Когда Мария стала все сильнее уставать, она начала жаловаться мужу. Но эти сетования оказались тщетными, и он игнорировал ее проблемы. Обнаружив, что реализует своим поведением стереотип ноющей и ворчащей жены, Мария чувствовала себя еще более неадекватной и неумелой. В действительности она защищала своего мужа, не сумев занять собственную твердую, незыблемую позицию. Она не сказала ему: «Я люблю твою маму, но я так устала и так измотана, что не могу дальше ухаживать за ней в нашем доме». Или: «Я хочу быть полезной твоей маме, но я не могу делать все одна. Мы должны созвать семейный совет и рассмотреть другие варианты».
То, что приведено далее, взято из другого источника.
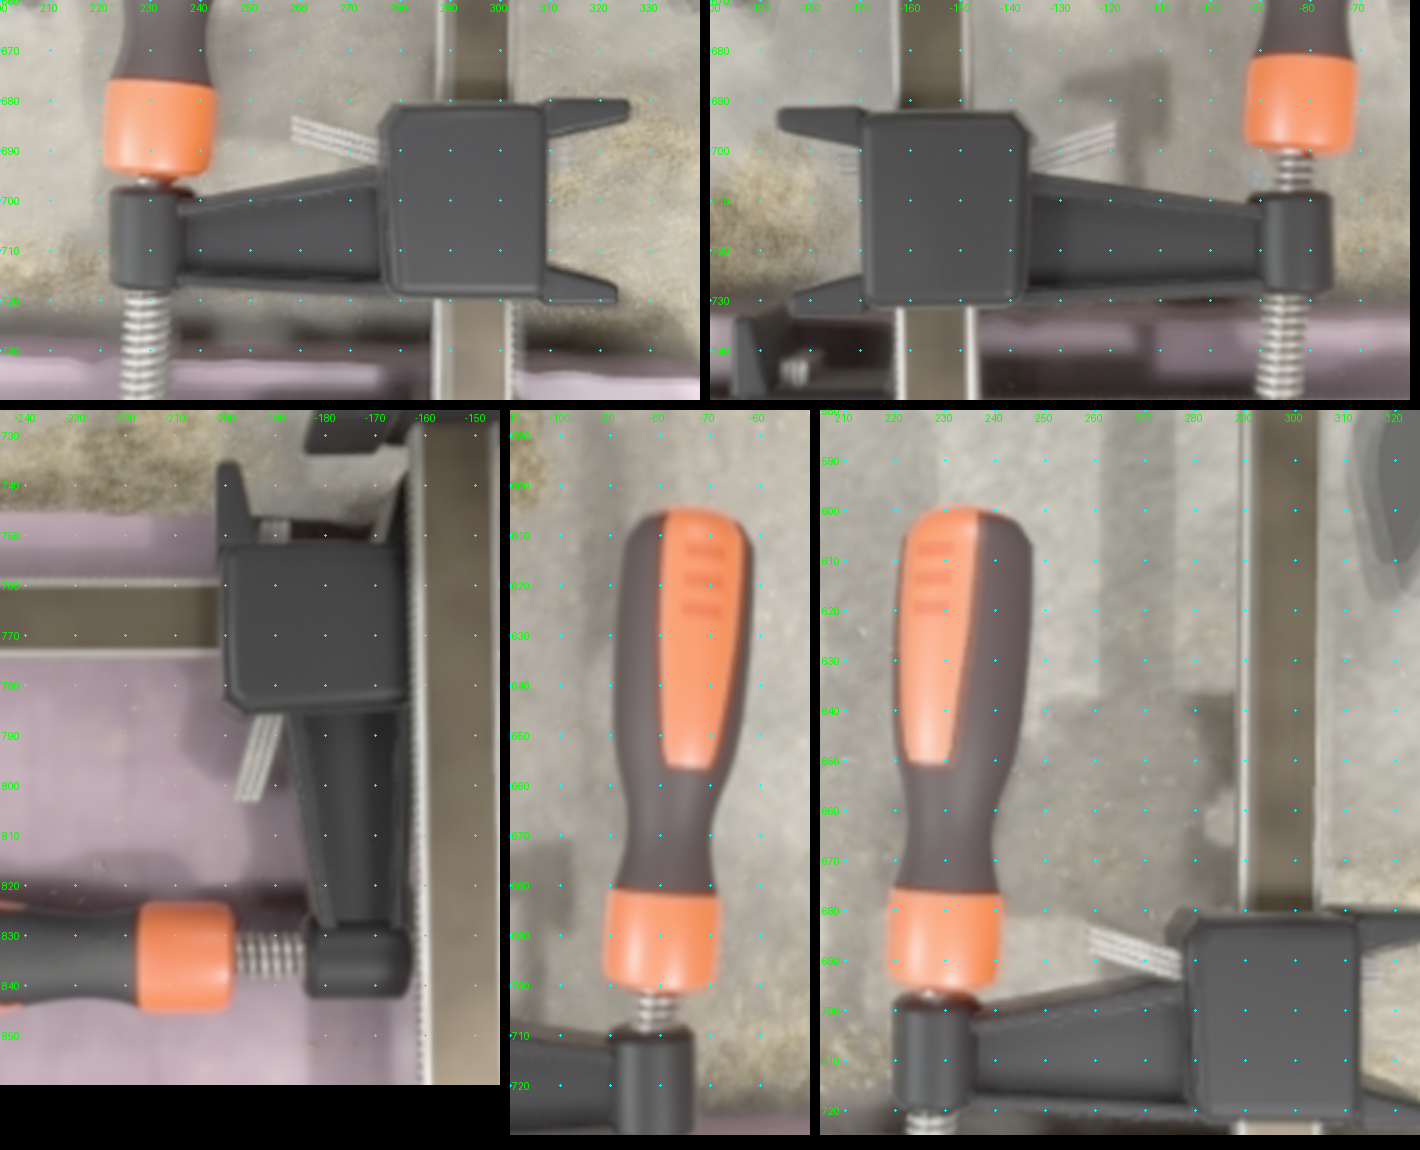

В итоге свекровь Марии все-таки была перевезена в дом престарелых, где ей оказывалась необходимая помощь, но только после того, как сама Мария ненадолго попала в психиатрическую больницу в результате стресса, вызванного тем, что ей одной приходилось ухаживать за больным человеком. Во время нашего первого сеанса терапии она сказала мне: «Слава богу, психиатр, определивший меня в больницу, объяснил моему мужу, что я не могу больше ухаживать за его матерью. Сама я никогда этого не произнесла бы». Конечно, она все-таки нашла способ дать понять мужу и свекрови, что ее возможности по уходу исчерпаны. Но эта сильная женщина смогла установить свои границы, только потеряв их, то есть исключительно после того, как сама ненадолго заболела душевной болезнью. В семье, где за пожилыми родителями всегда ухаживала дома женщина, Мария была не в состоянии сказать прямо в лицо мужу: «Я больше не могу этим заниматься».

Стыдно ли хвастаться и блистать?

Полезно задумываться о наших разнообразных семейных традициях, даже о самых простых вещах, всплывающих в повседневном общении. В противном случае легко рассердиться на кого-то, чьи слова или молчание пришлись нам не по душе. Например, у меня есть две амбициозные подруги с замечательными достижениями, намеренно преуменьшающие свои заслуги в общении. В целом меня раздражает, когда женщины прячут свой свет под плотной «накидкой» или ведут себя так, будто извиняются за свои достижения («Да, это огромная честь быть лауреатом Нобелевской премии, но мне просто очень повезло, и в любом случае я больше всего на свете люблю сидеть дома и быть мамой Джейка и Энни»).